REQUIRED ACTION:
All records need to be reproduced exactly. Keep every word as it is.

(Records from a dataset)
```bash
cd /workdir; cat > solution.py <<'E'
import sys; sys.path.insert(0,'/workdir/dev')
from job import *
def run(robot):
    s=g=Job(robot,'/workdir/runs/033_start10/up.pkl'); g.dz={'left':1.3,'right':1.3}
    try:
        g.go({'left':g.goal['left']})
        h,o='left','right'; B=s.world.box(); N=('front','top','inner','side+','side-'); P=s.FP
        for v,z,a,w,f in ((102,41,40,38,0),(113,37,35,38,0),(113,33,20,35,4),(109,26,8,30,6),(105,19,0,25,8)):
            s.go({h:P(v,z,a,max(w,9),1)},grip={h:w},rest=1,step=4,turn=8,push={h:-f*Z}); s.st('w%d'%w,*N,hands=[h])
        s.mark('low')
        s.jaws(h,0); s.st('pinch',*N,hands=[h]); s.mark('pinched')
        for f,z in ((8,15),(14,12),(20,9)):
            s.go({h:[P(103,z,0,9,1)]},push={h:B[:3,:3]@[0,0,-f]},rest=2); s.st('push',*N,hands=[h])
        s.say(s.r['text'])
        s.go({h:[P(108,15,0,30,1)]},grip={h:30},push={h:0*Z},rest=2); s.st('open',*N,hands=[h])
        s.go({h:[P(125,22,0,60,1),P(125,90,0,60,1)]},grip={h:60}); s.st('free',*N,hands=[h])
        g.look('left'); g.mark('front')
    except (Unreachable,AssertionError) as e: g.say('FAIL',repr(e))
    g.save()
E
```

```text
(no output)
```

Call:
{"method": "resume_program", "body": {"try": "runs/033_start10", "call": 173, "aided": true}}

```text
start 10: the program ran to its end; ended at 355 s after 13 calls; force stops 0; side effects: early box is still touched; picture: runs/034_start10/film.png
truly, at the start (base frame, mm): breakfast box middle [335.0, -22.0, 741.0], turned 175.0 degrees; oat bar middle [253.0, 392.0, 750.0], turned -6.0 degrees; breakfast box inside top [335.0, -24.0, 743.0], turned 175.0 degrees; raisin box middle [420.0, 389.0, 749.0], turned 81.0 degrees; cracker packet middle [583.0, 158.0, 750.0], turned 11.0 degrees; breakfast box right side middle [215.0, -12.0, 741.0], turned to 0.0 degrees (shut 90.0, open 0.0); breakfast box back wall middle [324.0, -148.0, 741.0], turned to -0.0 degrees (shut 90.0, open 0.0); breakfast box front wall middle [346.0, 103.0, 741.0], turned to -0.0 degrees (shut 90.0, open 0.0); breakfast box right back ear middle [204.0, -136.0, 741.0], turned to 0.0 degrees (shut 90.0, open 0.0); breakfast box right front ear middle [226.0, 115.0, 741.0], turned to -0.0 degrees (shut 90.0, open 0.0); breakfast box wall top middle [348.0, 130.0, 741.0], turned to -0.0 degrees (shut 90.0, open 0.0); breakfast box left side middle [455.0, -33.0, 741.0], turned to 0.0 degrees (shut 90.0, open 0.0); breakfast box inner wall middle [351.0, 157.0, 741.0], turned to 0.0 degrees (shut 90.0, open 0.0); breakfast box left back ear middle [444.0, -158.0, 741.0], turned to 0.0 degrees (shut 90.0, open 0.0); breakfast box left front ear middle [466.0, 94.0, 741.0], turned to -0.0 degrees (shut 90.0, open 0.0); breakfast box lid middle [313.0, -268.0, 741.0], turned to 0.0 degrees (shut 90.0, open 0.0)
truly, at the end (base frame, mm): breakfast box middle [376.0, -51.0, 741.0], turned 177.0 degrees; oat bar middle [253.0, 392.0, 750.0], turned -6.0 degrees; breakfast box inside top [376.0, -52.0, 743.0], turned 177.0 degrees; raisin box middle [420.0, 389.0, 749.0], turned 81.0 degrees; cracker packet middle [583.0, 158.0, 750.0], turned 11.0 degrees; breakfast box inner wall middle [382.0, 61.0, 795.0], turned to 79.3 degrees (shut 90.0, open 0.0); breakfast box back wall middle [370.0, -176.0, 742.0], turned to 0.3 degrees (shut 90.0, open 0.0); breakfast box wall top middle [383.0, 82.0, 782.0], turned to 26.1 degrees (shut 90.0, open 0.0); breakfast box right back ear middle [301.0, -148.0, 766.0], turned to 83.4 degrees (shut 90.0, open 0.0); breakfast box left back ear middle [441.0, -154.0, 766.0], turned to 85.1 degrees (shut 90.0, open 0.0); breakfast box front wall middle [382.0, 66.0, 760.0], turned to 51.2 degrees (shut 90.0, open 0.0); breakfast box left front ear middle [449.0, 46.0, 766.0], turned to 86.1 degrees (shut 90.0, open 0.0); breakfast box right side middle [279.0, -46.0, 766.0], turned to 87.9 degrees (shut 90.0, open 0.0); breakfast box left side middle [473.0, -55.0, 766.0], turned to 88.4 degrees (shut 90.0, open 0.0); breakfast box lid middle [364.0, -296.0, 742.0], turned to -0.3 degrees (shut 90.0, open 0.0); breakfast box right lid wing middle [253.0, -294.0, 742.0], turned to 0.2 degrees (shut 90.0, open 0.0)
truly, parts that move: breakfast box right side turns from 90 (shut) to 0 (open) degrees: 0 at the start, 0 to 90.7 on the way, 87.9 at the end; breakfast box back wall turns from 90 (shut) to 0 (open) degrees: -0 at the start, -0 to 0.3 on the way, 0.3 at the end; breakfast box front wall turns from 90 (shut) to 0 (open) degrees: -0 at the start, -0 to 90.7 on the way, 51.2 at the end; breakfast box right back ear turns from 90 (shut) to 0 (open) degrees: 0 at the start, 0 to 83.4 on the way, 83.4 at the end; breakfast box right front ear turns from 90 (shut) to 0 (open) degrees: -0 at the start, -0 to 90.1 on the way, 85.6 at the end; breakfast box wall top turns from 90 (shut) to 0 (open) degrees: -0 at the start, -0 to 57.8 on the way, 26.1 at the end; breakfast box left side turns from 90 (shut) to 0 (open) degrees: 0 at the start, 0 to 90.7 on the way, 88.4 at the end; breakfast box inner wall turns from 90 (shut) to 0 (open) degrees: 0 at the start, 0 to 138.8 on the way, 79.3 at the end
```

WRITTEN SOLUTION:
```bash
cd /workdir; cat > solution.py <<'E'
import sys; sys.path.insert(0,'/workdir/dev')
from job import *
def run(robot):
    s=g=Job(robot,'/workdir/runs/033_start10/up.pkl'); g.dz={'left':1.3,'right':1.3}
    try:
        g.go({'left':g.goal['left']})
        h,o='left','right'; B=s.world.box(); N=('front','top','inner','side+','side-'); P=s.FP
        for v,z,a,w,f in ((102,41,40,38,0),(113,37,35,38,0),(113,33,20,35,4),(109,26,8,30,6),(105,19,0,25,8)):
            s.go({h:P(v,z,a,max(w,9),1)},grip={h:w},rest=1,step=4,turn=8,push={h:-f*Z}); s.st('w%d'%w,*N,hands=[h])
        s.mark('low')
        s.jaws(h,0); s.st('pinch',*N,hands=[h]); s.mark('pinched')
        for f,z in ((8,15),(14,12),(20,9)):
            s.go({h:[P(103,z,0,9,1)]},push={h:B[:3,:3]@[0,0,-f]},rest=2); s.st('push',*N,hands=[h])
        s.say(s.r['text'])
        s.go({h:[P(108,15,0,30,1)]},grip={h:30},push={h:0*Z},rest=2); s.st('open',*N,hands=[h])
        s.go({h:[P(125,22,0,60,1),P(125,90,0,60,1)]},grip={h:60}); s.st('free',*N,hands=[h])
        g.look('left'); g.mark('front')
    except (Unreachable,AssertionError) as e: g.say('FAIL',repr(e))
    g.save()
E
```

```text
(no output)
```

Call:
{"method": "resume_program", "body": {"try": "runs/033_start10", "call": 173, "aided": true}}

```text
start 10: the program ran to its end; ended at 355 s after 13 calls; force stops 0; side effects: early box is still touched; picture: runs/034_start10/film.png
truly, at the start (base frame, mm): breakfast box middle [335.0, -22.0, 741.0], turned 175.0 degrees; oat bar middle [253.0, 392.0, 750.0], turned -6.0 degrees; breakfast box inside top [335.0, -24.0, 743.0], turned 175.0 degrees; raisin box middle [420.0, 389.0, 749.0], turned 81.0 degrees; cracker packet middle [583.0, 158.0, 750.0], turned 11.0 degrees; breakfast box right side middle [215.0, -12.0, 741.0], turned to 0.0 degrees (shut 90.0, open 0.0); breakfast box back wall middle [324.0, -148.0, 741.0], turned to -0.0 degrees (shut 90.0, open 0.0); breakfast box front wall middle [346.0, 103.0, 741.0], turned to -0.0 degrees (shut 90.0, open 0.0); breakfast box right back ear middle [204.0, -136.0, 741.0], turned to 0.0 degrees (shut 90.0, open 0.0); breakfast box right front ear middle [226.0, 115.0, 741.0], turned to -0.0 degrees (shut 90.0, open 0.0); breakfast box wall top middle [348.0, 130.0, 741.0], turned to -0.0 degrees (shut 90.0, open 0.0); breakfast box left side middle [455.0, -33.0, 741.0], turned to 0.0 degrees (shut 90.0, open 0.0); breakfast box inner wall middle [351.0, 157.0, 741.0], turned to 0.0 degrees (shut 90.0, open 0.0); breakfast box left back ear middle [444.0, -158.0, 741.0], turned to 0.0 degrees (shut 90.0, open 0.0); breakfast box left front ear middle [466.0, 94.0, 741.0], turned to -0.0 degrees (shut 90.0, open 0.0); breakfast box lid middle [313.0, -268.0, 741.0], turned to 0.0 degrees (shut 90.0, open 0.0)
truly, at the end (base frame, mm): breakfast box middle [376.0, -51.0, 741.0], turned 177.0 degrees; oat bar middle [253.0, 392.0, 750.0], turned -6.0 degrees; breakfast box inside top [376.0, -52.0, 743.0], turned 177.0 degrees; raisin box middle [420.0, 389.0, 749.0], turned 81.0 degrees; cracker packet middle [583.0, 158.0, 750.0], turned 11.0 degrees; breakfast box inner wall middle [382.0, 61.0, 795.0], turned to 79.3 degrees (shut 90.0, open 0.0); breakfast box back wall middle [370.0, -176.0, 742.0], turned to 0.3 degrees (shut 90.0, open 0.0); breakfast box wall top middle [383.0, 82.0, 782.0], turned to 26.1 degrees (shut 90.0, open 0.0); breakfast box right back ear middle [301.0, -148.0, 766.0], turned to 83.4 degrees (shut 90.0, open 0.0); breakfast box left back ear middle [441.0, -154.0, 766.0], turned to 85.1 degrees (shut 90.0, open 0.0); breakfast box front wall middle [382.0, 66.0, 760.0], turned to 51.2 degrees (shut 90.0, open 0.0); breakfast box left front ear middle [449.0, 46.0, 766.0], turned to 86.1 degrees (shut 90.0, open 0.0); breakfast box right side middle [279.0, -46.0, 766.0], turned to 87.9 degrees (shut 90.0, open 0.0); breakfast box left side middle [473.0, -55.0, 766.0], turned to 88.4 degrees (shut 90.0, open 0.0); breakfast box lid middle [364.0, -296.0, 742.0], turned to -0.3 degrees (shut 90.0, open 0.0); breakfast box right lid wing middle [253.0, -294.0, 742.0], turned to 0.2 degrees (shut 90.0, open 0.0)
truly, parts that move: breakfast box right side turns from 90 (shut) to 0 (open) degrees: 0 at the start, 0 to 90.7 on the way, 87.9 at the end; breakfast box back wall turns from 90 (shut) to 0 (open) degrees: -0 at the start, -0 to 0.3 on the way, 0.3 at the end; breakfast box front wall turns from 90 (shut) to 0 (open) degrees: -0 at the start, -0 to 90.7 on the way, 51.2 at the end; breakfast box right back ear turns from 90 (shut) to 0 (open) degrees: 0 at the start, 0 to 83.4 on the way, 83.4 at the end; breakfast box right front ear turns from 90 (shut) to 0 (open) degrees: -0 at the start, -0 to 90.1 on the way, 85.6 at the end; breakfast box wall top turns from 90 (shut) to 0 (open) degrees: -0 at the start, -0 to 57.8 on the way, 26.1 at the end; breakfast box left side turns from 90 (shut) to 0 (open) degrees: 0 at the start, 0 to 90.7 on the way, 88.4 at the end; breakfast box inner wall turns from 90 (shut) to 0 (open) degrees: 0 at the start, 0 to 138.8 on the way, 79.3 at the end
```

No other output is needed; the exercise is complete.